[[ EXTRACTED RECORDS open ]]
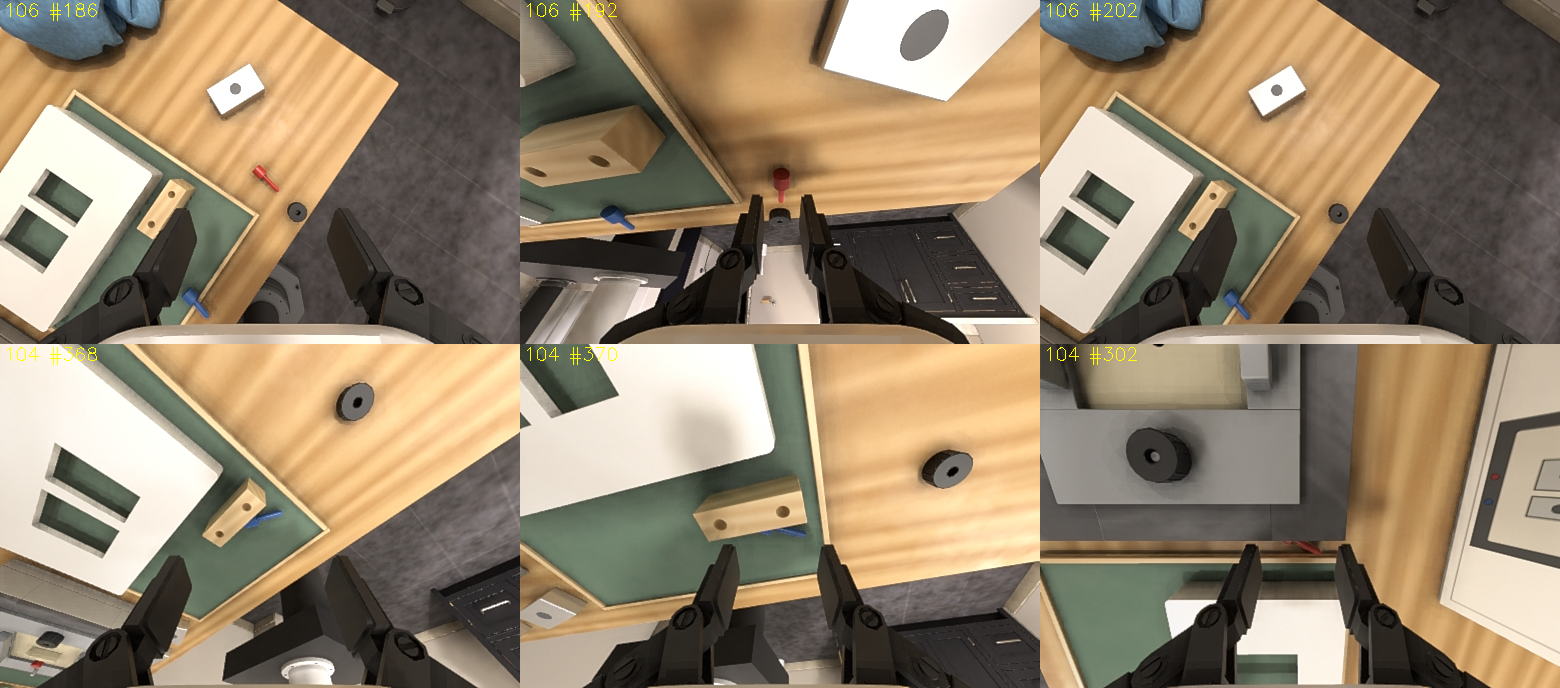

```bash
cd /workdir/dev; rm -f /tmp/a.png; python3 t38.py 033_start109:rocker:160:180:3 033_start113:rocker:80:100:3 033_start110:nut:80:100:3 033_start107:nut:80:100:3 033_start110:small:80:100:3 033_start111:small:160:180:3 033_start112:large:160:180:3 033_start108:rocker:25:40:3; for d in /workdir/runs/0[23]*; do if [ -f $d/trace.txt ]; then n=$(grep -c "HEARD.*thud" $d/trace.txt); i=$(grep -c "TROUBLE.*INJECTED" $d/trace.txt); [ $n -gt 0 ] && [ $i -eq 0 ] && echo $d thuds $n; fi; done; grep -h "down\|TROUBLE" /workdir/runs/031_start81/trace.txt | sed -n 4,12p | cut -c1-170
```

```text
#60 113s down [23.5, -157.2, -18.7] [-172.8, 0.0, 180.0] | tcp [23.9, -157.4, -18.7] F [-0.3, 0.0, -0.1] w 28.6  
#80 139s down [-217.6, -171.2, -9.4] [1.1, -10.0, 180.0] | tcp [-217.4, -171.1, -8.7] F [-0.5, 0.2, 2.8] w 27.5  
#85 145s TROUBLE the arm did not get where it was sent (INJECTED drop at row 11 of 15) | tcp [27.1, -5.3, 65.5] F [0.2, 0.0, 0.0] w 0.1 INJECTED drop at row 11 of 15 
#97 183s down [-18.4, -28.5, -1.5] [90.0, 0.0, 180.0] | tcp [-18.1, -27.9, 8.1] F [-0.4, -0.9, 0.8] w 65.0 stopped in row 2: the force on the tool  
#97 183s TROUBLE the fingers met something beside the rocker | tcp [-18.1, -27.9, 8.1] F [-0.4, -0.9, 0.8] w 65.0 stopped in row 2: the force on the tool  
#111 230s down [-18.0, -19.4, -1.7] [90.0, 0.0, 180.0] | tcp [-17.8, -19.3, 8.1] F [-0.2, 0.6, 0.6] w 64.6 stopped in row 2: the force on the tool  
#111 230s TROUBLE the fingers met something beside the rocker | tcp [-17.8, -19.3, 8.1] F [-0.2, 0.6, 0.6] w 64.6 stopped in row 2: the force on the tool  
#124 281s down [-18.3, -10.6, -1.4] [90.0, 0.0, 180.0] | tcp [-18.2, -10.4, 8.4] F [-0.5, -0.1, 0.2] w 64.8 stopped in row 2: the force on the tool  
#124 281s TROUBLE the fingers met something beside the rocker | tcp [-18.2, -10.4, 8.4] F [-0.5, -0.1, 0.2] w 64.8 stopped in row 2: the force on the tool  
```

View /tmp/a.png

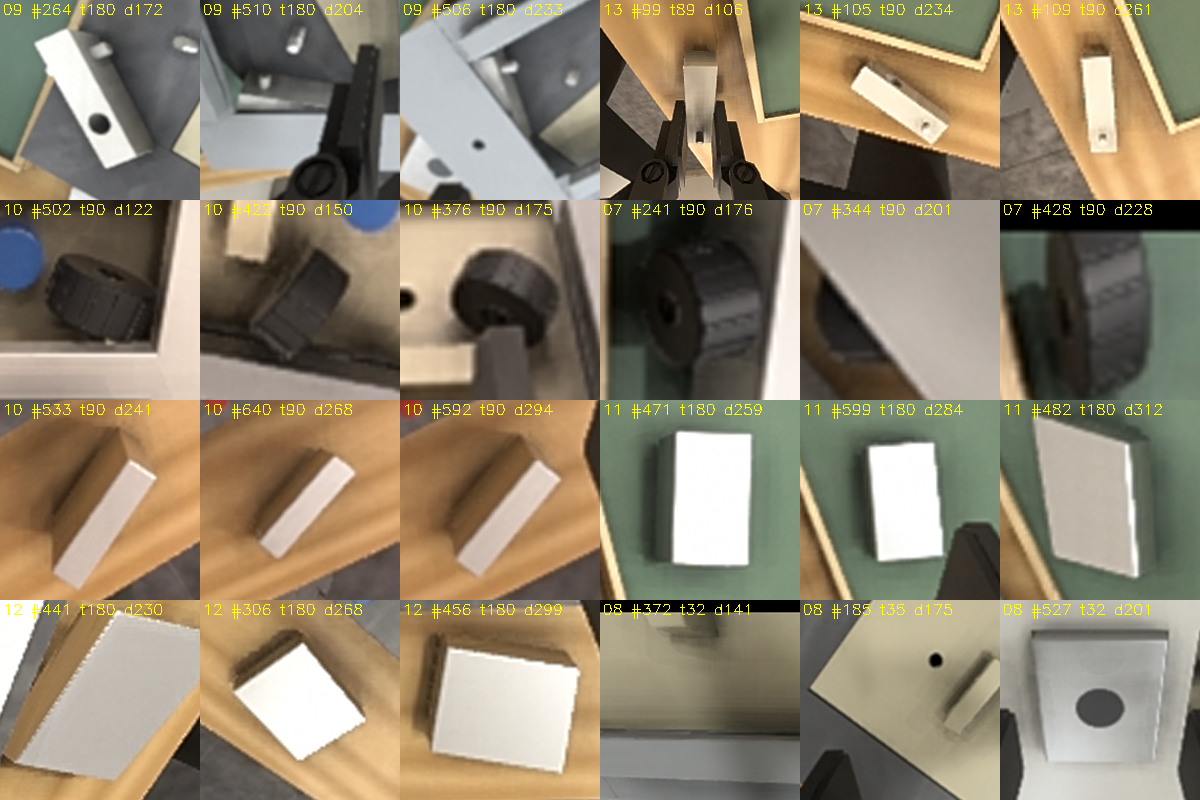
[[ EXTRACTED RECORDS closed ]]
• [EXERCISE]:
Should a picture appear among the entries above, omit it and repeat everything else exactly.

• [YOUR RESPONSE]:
```bash
cd /workdir/dev; rm -f /tmp/a.png; python3 t38.py 033_start109:rocker:160:180:3 033_start113:rocker:80:100:3 033_start110:nut:80:100:3 033_start107:nut:80:100:3 033_start110:small:80:100:3 033_start111:small:160:180:3 033_start112:large:160:180:3 033_start108:rocker:25:40:3; for d in /workdir/runs/0[23]*; do if [ -f $d/trace.txt ]; then n=$(grep -c "HEARD.*thud" $d/trace.txt); i=$(grep -c "TROUBLE.*INJECTED" $d/trace.txt); [ $n -gt 0 ] && [ $i -eq 0 ] && echo $d thuds $n; fi; done; grep -h "down\|TROUBLE" /workdir/runs/031_start81/trace.txt | sed -n 4,12p | cut -c1-170
```

```text
#60 113s down [23.5, -157.2, -18.7] [-172.8, 0.0, 180.0] | tcp [23.9, -157.4, -18.7] F [-0.3, 0.0, -0.1] w 28.6  
#80 139s down [-217.6, -171.2, -9.4] [1.1, -10.0, 180.0] | tcp [-217.4, -171.1, -8.7] F [-0.5, 0.2, 2.8] w 27.5  
#85 145s TROUBLE the arm did not get where it was sent (INJECTED drop at row 11 of 15) | tcp [27.1, -5.3, 65.5] F [0.2, 0.0, 0.0] w 0.1 INJECTED drop at row 11 of 15 
#97 183s down [-18.4, -28.5, -1.5] [90.0, 0.0, 180.0] | tcp [-18.1, -27.9, 8.1] F [-0.4, -0.9, 0.8] w 65.0 stopped in row 2: the force on the tool  
#97 183s TROUBLE the fingers met something beside the rocker | tcp [-18.1, -27.9, 8.1] F [-0.4, -0.9, 0.8] w 65.0 stopped in row 2: the force on the tool  
#111 230s down [-18.0, -19.4, -1.7] [90.0, 0.0, 180.0] | tcp [-17.8, -19.3, 8.1] F [-0.2, 0.6, 0.6] w 64.6 stopped in row 2: the force on the tool  
#111 230s TROUBLE the fingers met something beside the rocker | tcp [-17.8, -19.3, 8.1] F [-0.2, 0.6, 0.6] w 64.6 stopped in row 2: the force on the tool  
#124 281s down [-18.3, -10.6, -1.4] [90.0, 0.0, 180.0] | tcp [-18.2, -10.4, 8.4] F [-0.5, -0.1, 0.2] w 64.8 stopped in row 2: the force on the tool  
#124 281s TROUBLE the fingers met something beside the rocker | tcp [-18.2, -10.4, 8.4] F [-0.5, -0.1, 0.2] w 64.8 stopped in row 2: the force on the tool  
```

View /tmp/a.png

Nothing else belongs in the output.